Among patients who are seizure-free immediately after surgery, 83% remain seizure-free at three years, 72% at five years, and 56% at ten years. Those numbers reflect some gradual decline over time, but for many people, surgery provides years or even decades of seizure freedom that medication alone couldn’t achieve. Some patients are able to reduce or stop their medications entirely after successful surgery, though this decision is made cautiously over time.
Not everyone is a candidate. Extensive testing, including prolonged brain monitoring, imaging, and sometimes temporary electrode placement, is needed to confirm exactly where seizures start and whether that area can be safely removed without affecting critical functions like language or movement.
Hormonal Seizure Patterns
Some women notice their seizures cluster around their menstrual period, a pattern called catamenial epilepsy. This happens because shifting levels of estrogen and progesterone throughout the cycle affect brain excitability. Estrogen tends to promote seizures, while progesterone has a protective effect. When progesterone drops sharply just before menstruation, the seizure threshold can drop with it.
Progesterone supplementation has been studied as a potential treatment, but a large clinical trial of 294 women found no overall benefit compared to placebo. However, a subset of women with the most pronounced perimenstrual seizure spikes did respond. Among those with the highest levels of perimenstrual exacerbation (about 21% of the study group), 37.8% responded to progesterone compared to just 11.1% on placebo. This suggests hormonal treatment may help a specific subset of women, but it’s not broadly effective. Tracking seizure patterns alongside your menstrual cycle can help determine whether this approach is worth discussing with your neurologist.

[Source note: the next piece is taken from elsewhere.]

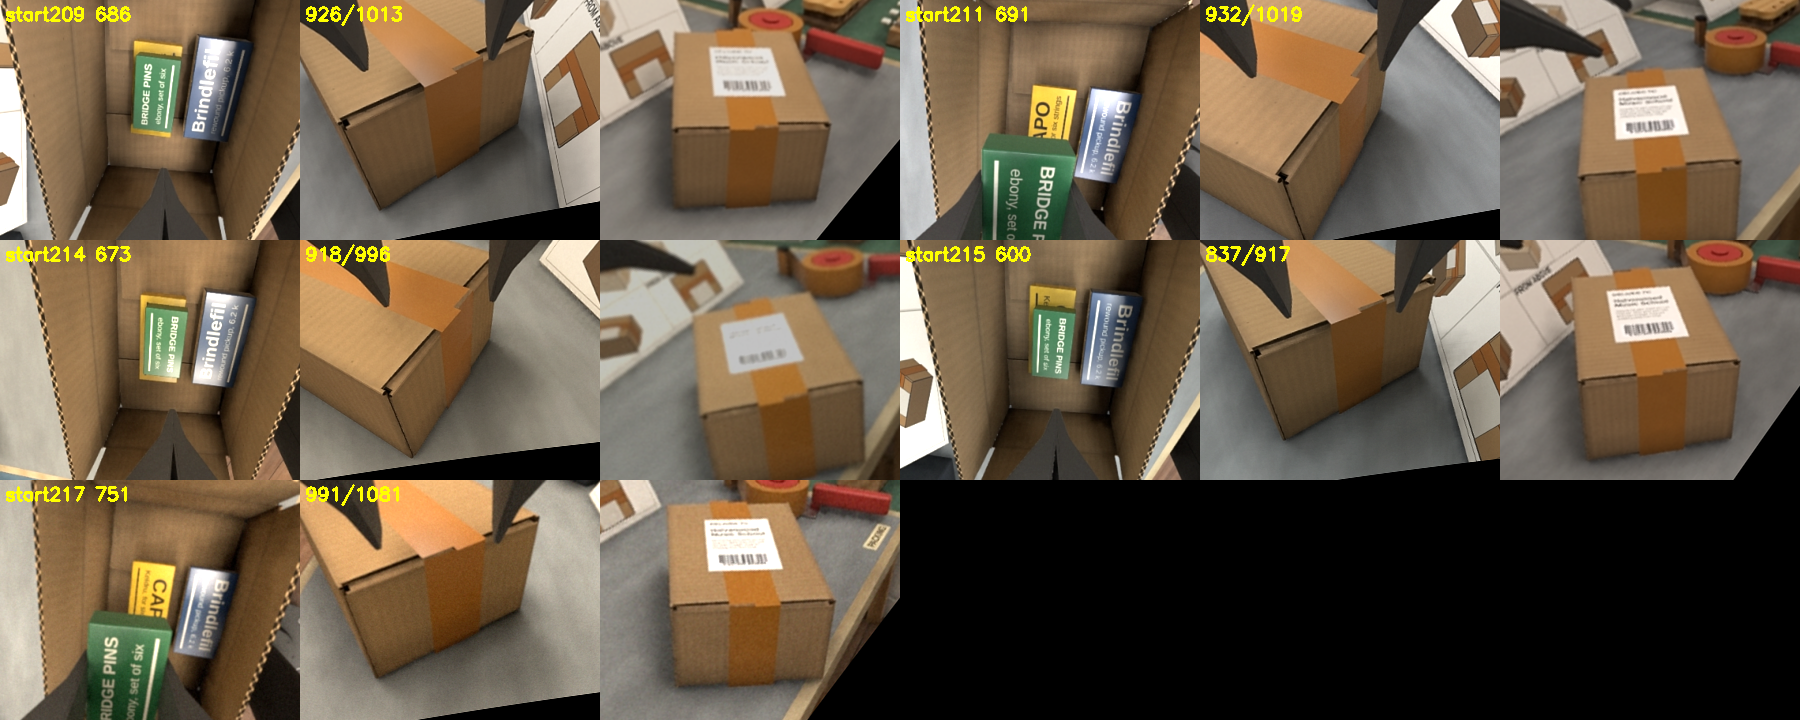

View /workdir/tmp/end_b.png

Managing Photosensitive Triggers
About 3% of people with epilepsy have photosensitive seizures triggered by flashing lights, rapid visual patterns, or certain screen displays. Prevention for this group focuses on reducing exposure to triggering stimuli. Blue-tinted lenses (specifically a shade called Z1) have been shown to reduce the brain’s abnormal response to flashing lights by 66% in children with photosensitivity. These lenses work by filtering out red wavelengths of light, which are the most provocative for photosensitive brains. They don’t eliminate the response entirely, but they significantly dampen it.
Practical steps include watching screens in well-lit rooms to reduce contrast, sitting farther from the screen, using displays with higher refresh rates, and avoiding known triggers like strobe lights. Many video games and broadcast programs now carry photosensitivity warnings, and browser extensions can block flashing content on websites.